As such, the code works on abstract senders and receiver **endpoints**, where typically one will be implemented by a local program object and the other is an RPC client instance.
Regardless of push- or pull-style setup, the logic executes on the active side, i.e. in the ``push`` or ``pull`` job.
The following steps take place during replication and can be monitored using the ``zrepl status`` subcommand:
* Plan the replication:
* Compare sender and receiver filesystem snapshots
* Build the **replication plan**
* Per filesystem, compute a diff between sender and receiver snapshots
* Build a list of replication steps
* If possible, use incremental sends (``zfs send -i``)
* Otherwise, use full send of most recent snapshot on sender
* Give up on filesystems that cannot be replicated without data loss
* Retry on errors that are likely temporary (i.e. network failures).
* Give up on filesystems where a permanent error was received over RPC.
* Execute the plan
* Perform replication steps in the following order:
Among all filesystems with pending replication steps, pick the filesystem whose next replication step's snapshot is the oldest.
* Create placeholder filesystems on the receiving side to mirror the dataset paths on the sender to ``root_fs/${client_identity}``.
* After a successful replication step, update the replication cursor bookmark (see below).
The idea behind the execution order of replication steps is that if the sender snapshots all filesystems simultaneously at fixed intervals, the receiver will have all filesystems snapshotted at time ``T1`` before the first snapshot at ``T2 = T1 + $interval`` is replicated.
.. _replication-cursor-bookmark:
The **replication cursor bookmark** ``#zrepl_replication_cursor`` is kept per filesystem on the sending side of a replication setup:
It is a bookmark of the most recent successfully replicated snapshot to the receiving side.
It is is used by the :ref:`not_replicated <prune-keep-not-replicated>` keep rule to identify all snapshots that have not yet been replicated to the receiving side.
Regardless of whether that keep rule is used, the bookmark ensures that replication can always continue incrementally.

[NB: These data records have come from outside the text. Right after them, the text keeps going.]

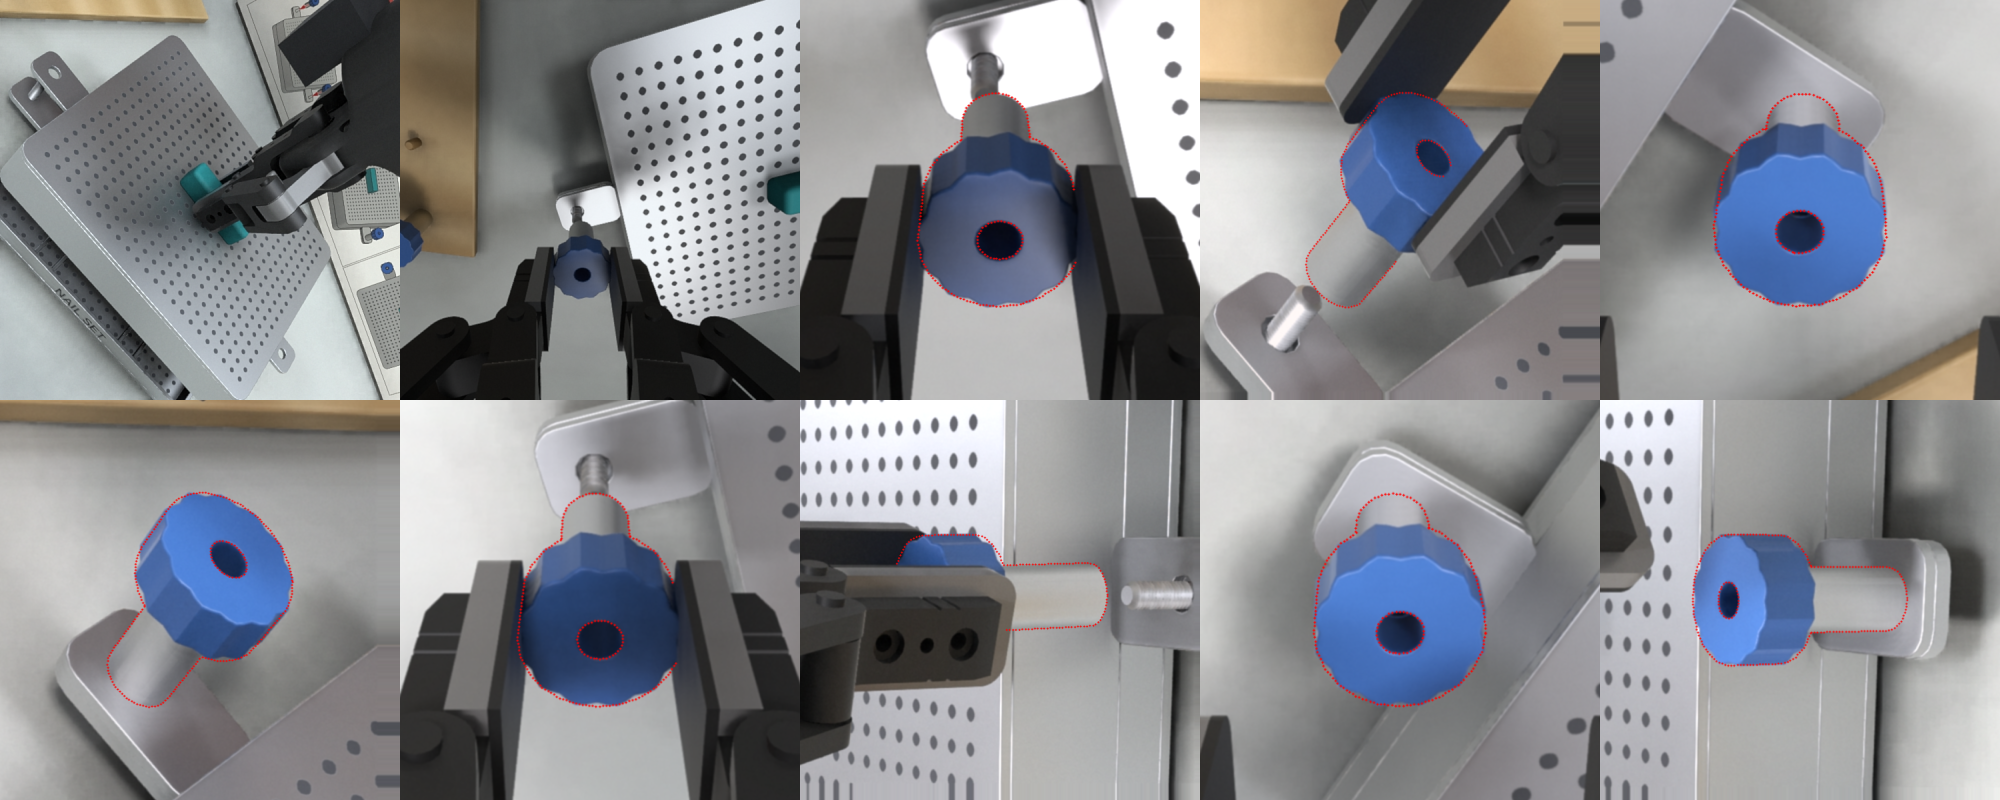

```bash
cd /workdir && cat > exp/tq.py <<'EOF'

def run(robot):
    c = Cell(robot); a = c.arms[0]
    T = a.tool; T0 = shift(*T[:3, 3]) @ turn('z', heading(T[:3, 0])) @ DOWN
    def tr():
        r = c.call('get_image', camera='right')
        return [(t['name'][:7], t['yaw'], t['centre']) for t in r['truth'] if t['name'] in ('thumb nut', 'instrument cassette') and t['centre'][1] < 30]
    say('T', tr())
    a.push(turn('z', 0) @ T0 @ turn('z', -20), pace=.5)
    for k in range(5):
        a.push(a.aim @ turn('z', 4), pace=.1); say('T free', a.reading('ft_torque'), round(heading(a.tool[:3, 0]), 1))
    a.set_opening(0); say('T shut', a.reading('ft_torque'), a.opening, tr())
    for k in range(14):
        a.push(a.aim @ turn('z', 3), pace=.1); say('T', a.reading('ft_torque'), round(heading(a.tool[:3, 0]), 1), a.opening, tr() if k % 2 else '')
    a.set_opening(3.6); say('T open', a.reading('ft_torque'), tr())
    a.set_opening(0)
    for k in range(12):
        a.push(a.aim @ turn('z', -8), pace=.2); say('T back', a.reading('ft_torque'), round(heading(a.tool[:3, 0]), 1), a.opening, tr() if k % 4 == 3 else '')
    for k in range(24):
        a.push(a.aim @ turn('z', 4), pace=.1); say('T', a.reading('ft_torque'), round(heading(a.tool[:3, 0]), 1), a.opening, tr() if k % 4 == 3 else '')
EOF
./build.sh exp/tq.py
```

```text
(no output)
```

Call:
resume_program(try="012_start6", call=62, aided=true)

Note that there is only one cursor bookmark per filesystem, which prohibits multiple jobs to replicate the same filesystem (:ref:`see below<jobs-multiple-jobs>`).
.. _replication-placeholder-property:
**Placeholder filesystems** on the receiving side are regular ZFS filesystems with the placeholder property ``zrepl:placeholder=on``.
Placeholders allow the receiving side to mirror the sender's ZFS dataset hierachy without replicating every filesystem at every intermediary dataset path component.
Consider the following example: ``S/H/J`` shall be replicated to ``R/sink/job/S/H/J``, but neither ``S/H`` nor ``S`` shall be replicated.
ZFS requires the existence of ``R/sink/job/S`` and ``R/sink/job/S/H`` in order to receive into ``R/sink/job/S/H/J``.
Thus, zrepl creates the parent filesystems as placeholders on the receiving side.
If at some point ``S/H`` and ``S`` shall be replicated, the receiving side invalidates the placeholder flag automatically.
The ``zrepl test placeholder`` command can be used to check whether a filesystem is a placeholder.
.. ATTENTION::
Currently, zrepl does not replicate filesystem properties.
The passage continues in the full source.